Адвокат Иван Павлов, лидер группы «Команда 29», подвергшийся обыску 30 апреля и обвиняемый в разглашении тайны следствия, поделился своими мыслями о влиянии ФСБ на страну и суд, о «вспышке» дел о государственной измене и поведении следователей. Его команда занимается самыми резонансными делами по шпионажу и государственной измене, защищая высокопрофильных клиентов, таких как Виктор Кудрявцев и Иван Сафронов. Под угрозой и всевозможными ограничениями, среди которых запрет на использование интернета и мобильного телефона, Павлов ждет суда. В связи с этим Тимур Олевский посетил его в Петербурге.
— В какой момент вы почувствовали, что стали оппонентами не просто власти, а самого государства? — спросил Олевский.
— Мы не считаем себя оппонентами власти. Наша задача — защищать права граждан, преследуемых государством в закрытых делах. Власть, представляющая процессуальных оппонентов, нередко проявляет враждебность к нашей деятельности, что, на мой взгляд, является неправильным подходом. Мы делаем свою работу, гарантированную Конституцией, и считаем, что наше участие в этих делах необходимо.
— Но разве не существуют адвокаты по назначению? Без вас можно обойтись.
— Наши подзащитные выбрали нас, это их право, и власть должна это уважать.
— Может, не стоит защищать шпионов и диверсантов? Власть разберется сама.
— Если так рассуждать, тогда можно задаться вопросом: зачем нужны суды? Если правоохранительные органы никогда не ошибаются, может, действительно, стоит сэкономить на судебной системе? — ответил Павлов.
— Насколько близко мы к этой точке? — продолжил Олевский.
— Недалеко. Я не хочу измерять это в каких-то единицах. Если посмотреть на уголовные дела, то процент оправдательных приговоров в стране составляет всего 0,2%, что меньше статистической погрешности. В случаях с должностными преступлениями, где преследуются бывшие чиновники и сотрудники правоохранительных органов, немного больше шансов на справедливость.
— То есть, внутри системы Конституция действует в каком-то смысле?
— «В некотором смысле» — это точное уточнение. Даже в таких делах трудно добиться адекватного судебного подхода к оценке доказательств и определению виновности или невиновности.
— Вернемся к 30 апреля. Как начался ваш день?
— Я находился в Москве, готовясь к судебным заседаниям, когда меня разбудили ранним утром стуком в дверь. Следователь Главного следственного управления представился и сообщил о намерении провести обыск.
— И в этот момент вы уже понимали, что происходит?
— Да. Я сразу попросил следователя разрешить мне уехать на судебное заседание, но он сообщил, что уже предупредил суд и ждет долгого дня. В этом контексте он несколько раз упомянул слово «задержание», что заставило меня предположить, что у них есть дополнительные планы.
— Это был не случайный человек, а профессионал.
— Верно.
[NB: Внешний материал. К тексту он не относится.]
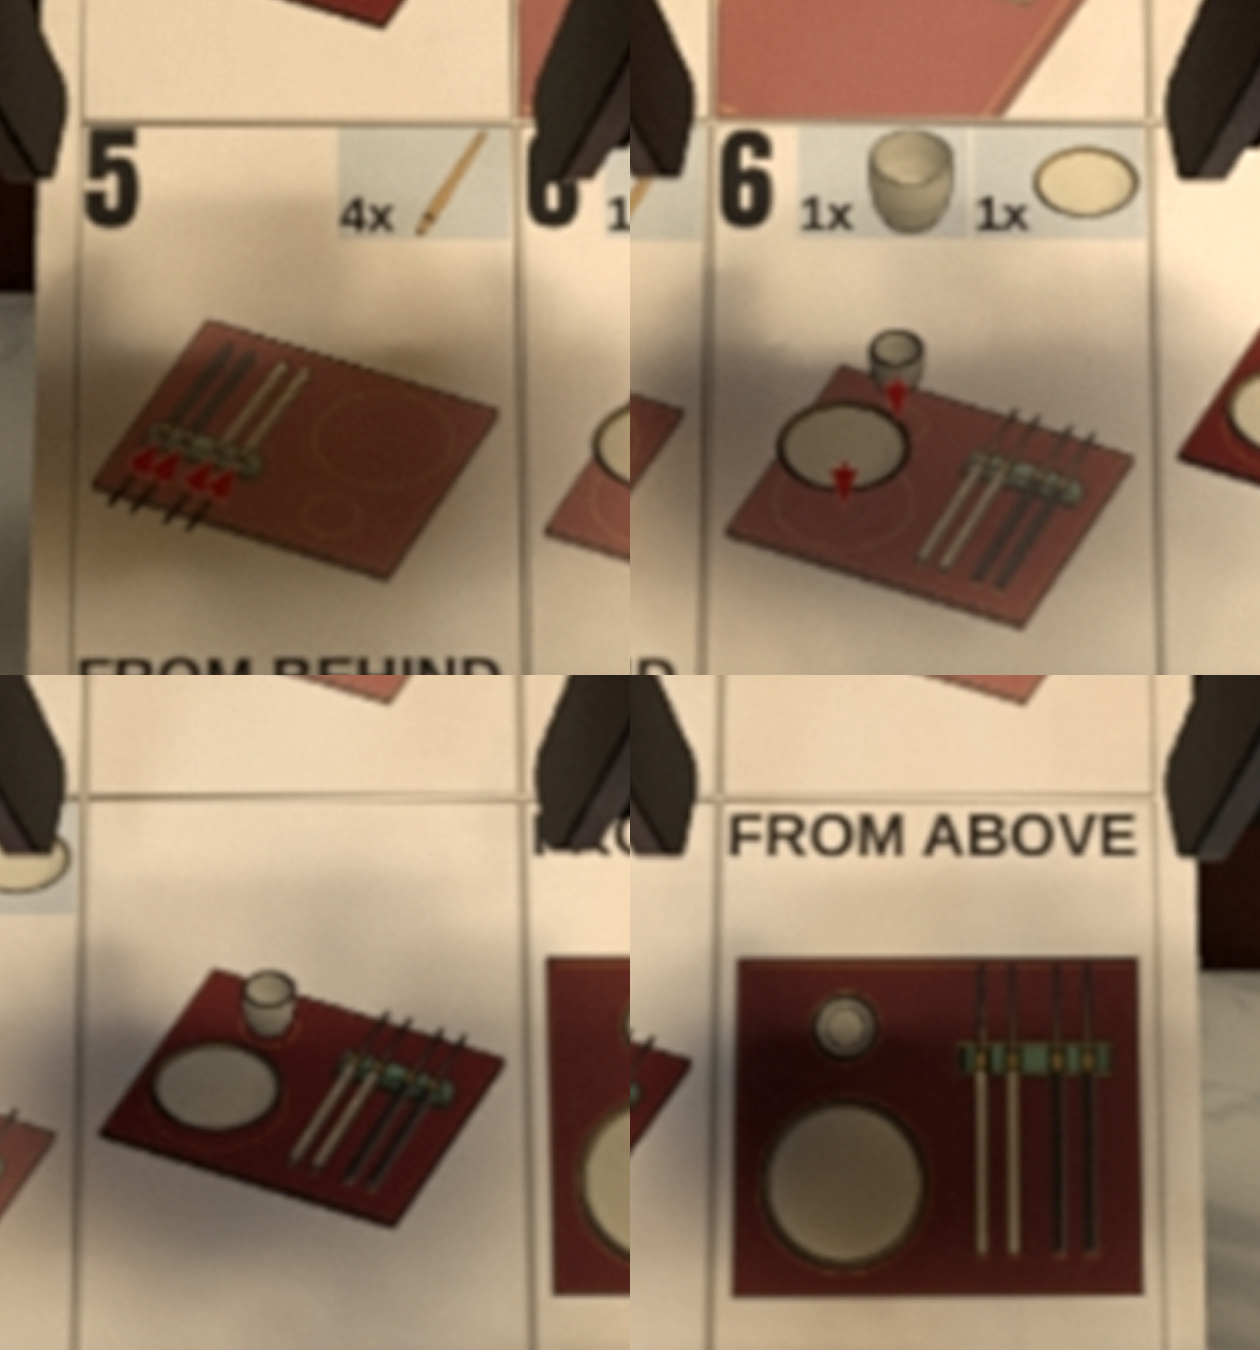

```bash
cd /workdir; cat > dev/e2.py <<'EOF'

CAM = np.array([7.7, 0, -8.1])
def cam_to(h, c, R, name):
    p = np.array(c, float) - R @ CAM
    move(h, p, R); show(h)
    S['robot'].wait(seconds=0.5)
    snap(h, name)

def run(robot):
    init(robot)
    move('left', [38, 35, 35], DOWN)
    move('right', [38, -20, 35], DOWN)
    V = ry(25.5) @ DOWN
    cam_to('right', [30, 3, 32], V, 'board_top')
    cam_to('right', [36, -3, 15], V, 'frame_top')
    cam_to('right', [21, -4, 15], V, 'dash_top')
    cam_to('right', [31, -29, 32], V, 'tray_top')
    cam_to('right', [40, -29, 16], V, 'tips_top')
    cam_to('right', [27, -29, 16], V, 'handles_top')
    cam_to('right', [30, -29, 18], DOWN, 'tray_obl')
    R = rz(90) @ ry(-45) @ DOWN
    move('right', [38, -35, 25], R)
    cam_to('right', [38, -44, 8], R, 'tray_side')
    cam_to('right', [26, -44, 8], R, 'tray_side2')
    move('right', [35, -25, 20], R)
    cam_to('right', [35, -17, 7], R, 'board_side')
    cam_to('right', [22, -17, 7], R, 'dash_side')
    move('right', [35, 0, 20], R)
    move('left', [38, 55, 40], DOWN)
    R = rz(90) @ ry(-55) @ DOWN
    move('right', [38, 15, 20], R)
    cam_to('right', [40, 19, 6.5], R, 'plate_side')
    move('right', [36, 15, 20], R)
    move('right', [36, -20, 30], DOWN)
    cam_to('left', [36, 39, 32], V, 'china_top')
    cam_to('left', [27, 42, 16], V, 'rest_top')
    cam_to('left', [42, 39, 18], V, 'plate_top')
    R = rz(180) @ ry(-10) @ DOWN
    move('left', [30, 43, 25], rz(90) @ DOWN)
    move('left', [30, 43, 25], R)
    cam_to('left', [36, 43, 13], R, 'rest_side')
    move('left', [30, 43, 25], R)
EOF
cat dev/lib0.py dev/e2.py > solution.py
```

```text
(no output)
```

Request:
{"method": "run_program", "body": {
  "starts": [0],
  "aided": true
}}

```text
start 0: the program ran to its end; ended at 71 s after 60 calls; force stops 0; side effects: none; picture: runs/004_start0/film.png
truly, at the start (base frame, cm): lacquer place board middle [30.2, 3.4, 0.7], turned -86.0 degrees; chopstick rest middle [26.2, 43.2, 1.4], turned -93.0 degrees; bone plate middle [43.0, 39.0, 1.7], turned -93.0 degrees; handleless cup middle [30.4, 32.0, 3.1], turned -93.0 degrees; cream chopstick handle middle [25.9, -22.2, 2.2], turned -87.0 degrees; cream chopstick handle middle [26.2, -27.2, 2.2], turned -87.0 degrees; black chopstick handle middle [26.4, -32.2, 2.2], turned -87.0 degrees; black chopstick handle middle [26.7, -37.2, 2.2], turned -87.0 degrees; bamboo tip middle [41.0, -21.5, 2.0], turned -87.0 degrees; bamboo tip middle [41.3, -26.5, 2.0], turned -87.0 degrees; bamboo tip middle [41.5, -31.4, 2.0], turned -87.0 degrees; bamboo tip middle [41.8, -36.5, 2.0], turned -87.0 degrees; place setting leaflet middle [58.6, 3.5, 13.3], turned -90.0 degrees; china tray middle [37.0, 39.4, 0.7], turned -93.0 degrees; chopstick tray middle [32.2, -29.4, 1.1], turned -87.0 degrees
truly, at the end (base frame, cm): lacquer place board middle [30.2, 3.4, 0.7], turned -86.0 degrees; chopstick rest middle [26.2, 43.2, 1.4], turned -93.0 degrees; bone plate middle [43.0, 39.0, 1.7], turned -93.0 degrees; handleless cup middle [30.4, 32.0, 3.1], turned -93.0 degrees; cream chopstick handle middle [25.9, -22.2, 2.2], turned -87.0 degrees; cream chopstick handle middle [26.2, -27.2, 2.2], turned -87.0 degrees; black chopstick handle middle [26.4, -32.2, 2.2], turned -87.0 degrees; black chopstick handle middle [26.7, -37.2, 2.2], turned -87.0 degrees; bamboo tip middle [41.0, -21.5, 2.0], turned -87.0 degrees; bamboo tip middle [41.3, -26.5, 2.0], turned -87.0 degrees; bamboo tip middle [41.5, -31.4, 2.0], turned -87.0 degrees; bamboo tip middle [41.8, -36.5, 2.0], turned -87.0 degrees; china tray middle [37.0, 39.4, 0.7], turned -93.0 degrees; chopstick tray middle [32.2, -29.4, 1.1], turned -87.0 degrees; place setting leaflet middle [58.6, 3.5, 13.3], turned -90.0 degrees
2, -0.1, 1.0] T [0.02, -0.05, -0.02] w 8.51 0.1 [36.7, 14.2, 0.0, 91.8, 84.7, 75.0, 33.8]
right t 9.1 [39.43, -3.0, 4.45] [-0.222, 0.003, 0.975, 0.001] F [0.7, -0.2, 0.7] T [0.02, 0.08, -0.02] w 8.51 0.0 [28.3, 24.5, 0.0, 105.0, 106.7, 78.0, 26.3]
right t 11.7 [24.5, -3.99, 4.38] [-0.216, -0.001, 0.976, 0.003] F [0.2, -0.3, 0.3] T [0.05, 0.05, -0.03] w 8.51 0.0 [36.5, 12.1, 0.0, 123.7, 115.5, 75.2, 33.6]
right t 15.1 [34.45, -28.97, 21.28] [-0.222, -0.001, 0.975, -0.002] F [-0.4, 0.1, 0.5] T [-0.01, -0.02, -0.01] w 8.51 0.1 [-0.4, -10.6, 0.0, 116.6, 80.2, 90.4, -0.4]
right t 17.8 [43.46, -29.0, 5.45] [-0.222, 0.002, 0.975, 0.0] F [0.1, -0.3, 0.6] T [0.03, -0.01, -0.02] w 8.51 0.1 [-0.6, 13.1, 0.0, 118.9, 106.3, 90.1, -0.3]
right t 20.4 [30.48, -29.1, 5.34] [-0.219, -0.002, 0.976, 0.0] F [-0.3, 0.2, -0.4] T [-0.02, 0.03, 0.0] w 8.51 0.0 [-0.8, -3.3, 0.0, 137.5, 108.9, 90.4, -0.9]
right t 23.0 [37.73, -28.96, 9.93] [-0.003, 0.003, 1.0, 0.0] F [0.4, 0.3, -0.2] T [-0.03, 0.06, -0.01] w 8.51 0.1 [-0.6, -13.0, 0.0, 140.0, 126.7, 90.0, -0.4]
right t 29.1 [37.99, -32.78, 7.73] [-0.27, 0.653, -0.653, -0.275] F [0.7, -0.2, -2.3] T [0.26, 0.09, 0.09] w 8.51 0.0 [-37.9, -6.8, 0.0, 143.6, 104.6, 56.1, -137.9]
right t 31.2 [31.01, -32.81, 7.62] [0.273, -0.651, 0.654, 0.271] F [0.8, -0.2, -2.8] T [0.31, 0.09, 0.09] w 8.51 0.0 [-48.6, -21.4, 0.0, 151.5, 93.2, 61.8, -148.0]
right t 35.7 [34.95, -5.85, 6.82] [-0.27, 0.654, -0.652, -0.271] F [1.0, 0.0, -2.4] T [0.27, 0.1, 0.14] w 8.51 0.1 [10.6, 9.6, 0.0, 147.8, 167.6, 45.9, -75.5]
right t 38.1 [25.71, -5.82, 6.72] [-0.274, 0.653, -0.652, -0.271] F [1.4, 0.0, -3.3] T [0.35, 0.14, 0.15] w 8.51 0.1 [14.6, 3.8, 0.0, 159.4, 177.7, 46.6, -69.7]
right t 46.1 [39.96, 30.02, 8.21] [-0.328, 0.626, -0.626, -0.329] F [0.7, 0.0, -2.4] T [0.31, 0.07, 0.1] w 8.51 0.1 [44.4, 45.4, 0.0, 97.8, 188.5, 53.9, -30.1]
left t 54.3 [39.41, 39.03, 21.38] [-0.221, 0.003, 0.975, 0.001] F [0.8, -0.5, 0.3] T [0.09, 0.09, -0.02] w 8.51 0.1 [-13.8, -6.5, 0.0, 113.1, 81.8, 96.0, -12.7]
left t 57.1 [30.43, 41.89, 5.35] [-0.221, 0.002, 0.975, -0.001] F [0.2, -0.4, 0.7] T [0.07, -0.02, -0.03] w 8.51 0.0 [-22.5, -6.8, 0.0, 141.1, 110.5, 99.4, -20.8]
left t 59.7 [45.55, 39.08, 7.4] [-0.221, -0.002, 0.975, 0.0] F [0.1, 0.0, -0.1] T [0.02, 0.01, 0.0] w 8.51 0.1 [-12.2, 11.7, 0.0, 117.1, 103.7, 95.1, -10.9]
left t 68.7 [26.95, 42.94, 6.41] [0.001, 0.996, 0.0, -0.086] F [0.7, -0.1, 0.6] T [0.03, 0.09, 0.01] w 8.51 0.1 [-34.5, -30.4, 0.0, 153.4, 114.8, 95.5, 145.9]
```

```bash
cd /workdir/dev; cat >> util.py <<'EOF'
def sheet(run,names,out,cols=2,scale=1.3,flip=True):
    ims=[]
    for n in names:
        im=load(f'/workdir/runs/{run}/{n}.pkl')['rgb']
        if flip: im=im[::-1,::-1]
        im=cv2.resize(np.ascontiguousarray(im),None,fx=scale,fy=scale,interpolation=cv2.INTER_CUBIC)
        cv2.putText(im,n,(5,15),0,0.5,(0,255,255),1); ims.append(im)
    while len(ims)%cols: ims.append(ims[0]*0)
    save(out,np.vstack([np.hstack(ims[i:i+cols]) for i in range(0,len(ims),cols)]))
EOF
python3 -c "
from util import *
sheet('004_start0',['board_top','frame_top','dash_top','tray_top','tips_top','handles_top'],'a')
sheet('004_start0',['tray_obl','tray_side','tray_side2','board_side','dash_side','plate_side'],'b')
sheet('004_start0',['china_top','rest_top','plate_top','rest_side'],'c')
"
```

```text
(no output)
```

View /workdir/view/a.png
Это был старший следователь по особо важным делам, а дело возбудил сам руководитель Главного следственного управления.
— Все это связано с делом Фонда борьбы с коррупцией Навального?
— Мы подключились к этому делу всего накануне первого заседания. К нам обратился Иван Жданов от имени Алексея Навального. Документы по моему делу были датированы раньше, и мы провели обсуждение рисков, связанных с этим делом.
— У вас не было варианта отказа?
— У нас демократия. «Команда 29» — это неформальная структура, и все решения принимаются консенсусом. Я горжусь тем, что никто из нашей команды не пожалел о решении взяться за это дело. Мы понимаем, что наше участие обусловлено нашим опытом работы с закрытыми процессами.
— А как насчет приговоров? Они же сейчас не секретные?
— Встречались случаи, когда приговоры были секретными, но сейчас они пишутся открыто. Мы сломали практику сокрытия суда и недавно полностью опубликовали процессуальные документы по делу Карины Цуркан.
— А законно ли это делать?
— Мы считаем, что это допустимо. Документы не являются секретными, а наши оппоненты делали все, чтобы скрыть суть дела. Мы публиковали только те документы, которые не имели грифов секретности.